The End of Centralia's Graffiti Highway
Atlas Obscura reports the end of a stretch of old highway in Delaware that over the years has become decorated with graffiti.
A trio of camera-toting 20-somethings stumble out of a Delaware-plated Honda Civic onto the shoulder of a rural Pennsylvania highway. It’s summer 2020, and amid the pandemic, they’ve road-tripped nearly three hours up circuitous, mountain roads to reach their off-the-grid destination: the notorious, smoldering, coal-country ghost town of Centralia. They’ve come to this remote corner of Columbia County to take in one sight in particular, the vast spray-painted surface a mile of the former Route 61, commonly known as “Graffiti Highway.”
But, to their surprise, the promised anarchic, visual feast just beyond the “No Trespassing” signs is gone. As of early April 2020, the colorful art, scrawled wisdom, and periodic vulgarity of the highway was officially laid to rest by the property’s current owners, Pagnotti Enterprises, on the grounds that one person’s postapocalyptic wonderland is another entity’s liability. The road’s messages—from “You fell in love with my flower but not my roots,” to “Out of nothing came everything,” to “OBEY … if you want to”—now rest beneath pyramids of dirt.
Formally closed in 1993 due to a decades-long mine fire simmering beneath its surface, this abandoned 0.74-mile stretch of road had achieved cult status in the first decade of the 2000s. After years of disuse, it took on new life as an artistic commons adorned with everything from pineapple-carapaced turtles to less-than-family-friendly fare, often of the male anatomical variety. By 2017, it was anecdotally cited by some locals as the sixth-most-visited attraction in the state. Its warped surface was a magnet not just for taggers, but also for horror fans and gamers in search of one of the inspirations behind Silent Hill (the 2006 movie based on the video game), mountain bikers, skaters, ATV enthusiasts, photographers, local party people, ghost hunters, and the generally curious.
Around the Graffiti Highway, a new community sprang up, one born of—yet completely separate from and sometimes opposed by—the one that preceded it. As Johnson notes, it became a space where people chose to assert, through their tags, that “I was here, I can be here, I’m a part of this.” With interest fueled by Facebook groups, the Silent Hill franchise (Roger Avary, one of the screenwriters behind the film adaptation of the horror game, cites Centralia as an atmospheric muse), and cable television features, it morphed into Centralia 2.0. The Graffiti Highway became Centralia’s new public square, offering visitors a barrage of constantly evolving, often droll, visual novelty.

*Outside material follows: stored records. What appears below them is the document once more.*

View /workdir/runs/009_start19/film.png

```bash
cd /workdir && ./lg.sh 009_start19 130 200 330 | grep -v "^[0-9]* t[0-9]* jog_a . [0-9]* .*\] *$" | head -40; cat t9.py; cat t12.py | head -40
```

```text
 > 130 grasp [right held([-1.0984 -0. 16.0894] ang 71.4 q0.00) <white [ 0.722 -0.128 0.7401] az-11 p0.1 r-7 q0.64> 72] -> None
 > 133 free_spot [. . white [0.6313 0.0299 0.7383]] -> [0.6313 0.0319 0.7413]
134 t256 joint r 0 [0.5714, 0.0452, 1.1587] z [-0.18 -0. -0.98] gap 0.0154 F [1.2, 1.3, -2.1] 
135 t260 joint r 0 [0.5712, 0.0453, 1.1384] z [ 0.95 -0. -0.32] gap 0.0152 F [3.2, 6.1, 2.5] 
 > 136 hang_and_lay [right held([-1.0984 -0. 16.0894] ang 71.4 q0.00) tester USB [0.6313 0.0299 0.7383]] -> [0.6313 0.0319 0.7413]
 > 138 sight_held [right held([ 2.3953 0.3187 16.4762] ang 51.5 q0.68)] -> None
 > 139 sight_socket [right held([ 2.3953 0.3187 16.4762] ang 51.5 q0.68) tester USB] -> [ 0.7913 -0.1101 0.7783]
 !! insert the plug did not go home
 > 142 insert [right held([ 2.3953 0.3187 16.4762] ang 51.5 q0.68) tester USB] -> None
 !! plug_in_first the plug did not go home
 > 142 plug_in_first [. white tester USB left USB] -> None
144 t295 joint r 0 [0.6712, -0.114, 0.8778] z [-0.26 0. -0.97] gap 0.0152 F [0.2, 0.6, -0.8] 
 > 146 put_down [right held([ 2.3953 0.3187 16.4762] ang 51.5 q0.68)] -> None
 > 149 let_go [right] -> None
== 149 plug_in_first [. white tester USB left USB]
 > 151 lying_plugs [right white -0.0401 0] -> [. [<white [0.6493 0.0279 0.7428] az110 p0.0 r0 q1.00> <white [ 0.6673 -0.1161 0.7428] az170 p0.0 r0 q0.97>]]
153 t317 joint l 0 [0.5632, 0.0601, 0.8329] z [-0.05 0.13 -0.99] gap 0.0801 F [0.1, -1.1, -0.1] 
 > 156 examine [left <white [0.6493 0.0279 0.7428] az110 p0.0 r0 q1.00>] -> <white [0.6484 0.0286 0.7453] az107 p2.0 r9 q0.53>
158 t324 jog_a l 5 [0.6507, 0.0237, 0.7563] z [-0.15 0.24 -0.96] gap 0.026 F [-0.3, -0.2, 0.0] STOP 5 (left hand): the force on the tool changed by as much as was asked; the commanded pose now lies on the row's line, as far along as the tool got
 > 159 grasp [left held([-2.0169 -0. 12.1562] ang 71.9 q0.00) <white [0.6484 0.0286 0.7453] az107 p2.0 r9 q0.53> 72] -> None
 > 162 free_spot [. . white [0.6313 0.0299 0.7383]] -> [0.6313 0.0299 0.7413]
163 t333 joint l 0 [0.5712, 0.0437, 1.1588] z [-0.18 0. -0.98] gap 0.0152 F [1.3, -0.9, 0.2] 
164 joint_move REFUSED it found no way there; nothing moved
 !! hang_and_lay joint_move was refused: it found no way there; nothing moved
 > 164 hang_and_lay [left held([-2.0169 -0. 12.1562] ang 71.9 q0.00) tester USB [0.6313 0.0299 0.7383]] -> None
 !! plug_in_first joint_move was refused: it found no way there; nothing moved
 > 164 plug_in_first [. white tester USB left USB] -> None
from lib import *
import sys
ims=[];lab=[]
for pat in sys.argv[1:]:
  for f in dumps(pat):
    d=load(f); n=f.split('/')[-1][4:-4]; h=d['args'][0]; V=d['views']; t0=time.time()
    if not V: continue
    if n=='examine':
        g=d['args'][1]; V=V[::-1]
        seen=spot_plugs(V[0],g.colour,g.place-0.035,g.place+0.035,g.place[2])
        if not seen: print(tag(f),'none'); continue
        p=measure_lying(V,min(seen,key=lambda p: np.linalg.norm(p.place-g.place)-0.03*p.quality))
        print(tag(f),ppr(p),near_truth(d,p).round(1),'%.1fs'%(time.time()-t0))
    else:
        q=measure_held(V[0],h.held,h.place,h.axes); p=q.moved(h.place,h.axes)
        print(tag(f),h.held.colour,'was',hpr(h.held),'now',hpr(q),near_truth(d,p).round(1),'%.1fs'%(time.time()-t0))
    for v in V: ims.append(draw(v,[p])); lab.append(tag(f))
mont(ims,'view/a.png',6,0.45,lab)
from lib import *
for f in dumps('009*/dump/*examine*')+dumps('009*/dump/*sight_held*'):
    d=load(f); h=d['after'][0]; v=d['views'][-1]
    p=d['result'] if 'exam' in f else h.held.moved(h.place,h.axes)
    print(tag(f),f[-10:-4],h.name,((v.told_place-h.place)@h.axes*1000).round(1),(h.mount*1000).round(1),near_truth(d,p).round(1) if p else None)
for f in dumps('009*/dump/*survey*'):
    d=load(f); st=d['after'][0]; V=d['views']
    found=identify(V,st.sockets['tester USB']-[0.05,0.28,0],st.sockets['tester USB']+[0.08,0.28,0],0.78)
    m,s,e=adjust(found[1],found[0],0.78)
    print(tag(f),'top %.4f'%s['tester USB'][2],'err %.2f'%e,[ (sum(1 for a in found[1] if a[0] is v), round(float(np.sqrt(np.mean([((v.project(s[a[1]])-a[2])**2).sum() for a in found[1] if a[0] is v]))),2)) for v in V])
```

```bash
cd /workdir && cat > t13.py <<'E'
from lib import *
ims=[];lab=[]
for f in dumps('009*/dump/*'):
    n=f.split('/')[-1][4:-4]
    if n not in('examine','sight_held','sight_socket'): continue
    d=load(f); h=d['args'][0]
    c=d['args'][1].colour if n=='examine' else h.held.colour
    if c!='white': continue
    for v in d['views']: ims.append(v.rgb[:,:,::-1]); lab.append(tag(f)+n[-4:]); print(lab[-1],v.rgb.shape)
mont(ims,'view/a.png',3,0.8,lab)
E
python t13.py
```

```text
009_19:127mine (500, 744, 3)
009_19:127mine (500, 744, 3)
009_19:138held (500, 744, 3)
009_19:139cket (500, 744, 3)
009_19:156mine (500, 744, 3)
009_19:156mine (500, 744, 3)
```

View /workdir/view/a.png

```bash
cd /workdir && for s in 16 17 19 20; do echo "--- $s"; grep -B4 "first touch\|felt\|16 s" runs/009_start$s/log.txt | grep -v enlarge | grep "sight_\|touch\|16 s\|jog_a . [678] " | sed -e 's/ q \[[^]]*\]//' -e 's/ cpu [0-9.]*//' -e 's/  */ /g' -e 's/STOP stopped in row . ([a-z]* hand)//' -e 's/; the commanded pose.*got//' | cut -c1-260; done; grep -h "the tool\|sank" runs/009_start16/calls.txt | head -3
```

As the highway’s popularity grew, the remaining locals called for increased patrols and citations. Some reported that the graffiti was creeping away from the highway and into neighboring areas, including cemeteries. Planned events, including a Barbie Power Wheels race that drew hundreds of RSVPs in February 2017, prompted enforced closures. Still, other observers—including Dave DeKok, author of Fire Underground: The Ongoing Tragedy of the Centralia Mine Fire—point out that accidents on the site were few and far between. On April 8, DeKok told a local news outlet, “It was just a lot of people coming together. It was a lot of fun and it wasn’t hurting anyone.”
During the week of April 6, a three-day burial process took place. A convoy of 400 dump trucks descended on the area, delivering between 8,000 and 10,000 tons of dirt. One by one, their beds were lifted and tailgates opened. Cascades of dirt piled onto the colorful marks below.
The Graffiti Highway’s end has not gone unmourned or uncontested: several change.org petitions have called on officials and business leaders to reverse the burial. At press time, one appeal to Governor Tom Wolf had nearly reached its goal of 35,000 signatures. Impassioned, wistful remembrances, forlorn musings, and heartfelt pleas fill the comments. People refer to it as “one of the most beautiful places in Pennsylvania,” a “place of free expression, creativity and adventure.” One person declares its destruction, “a disservice to the beauty of human art juxtaposed in nature.”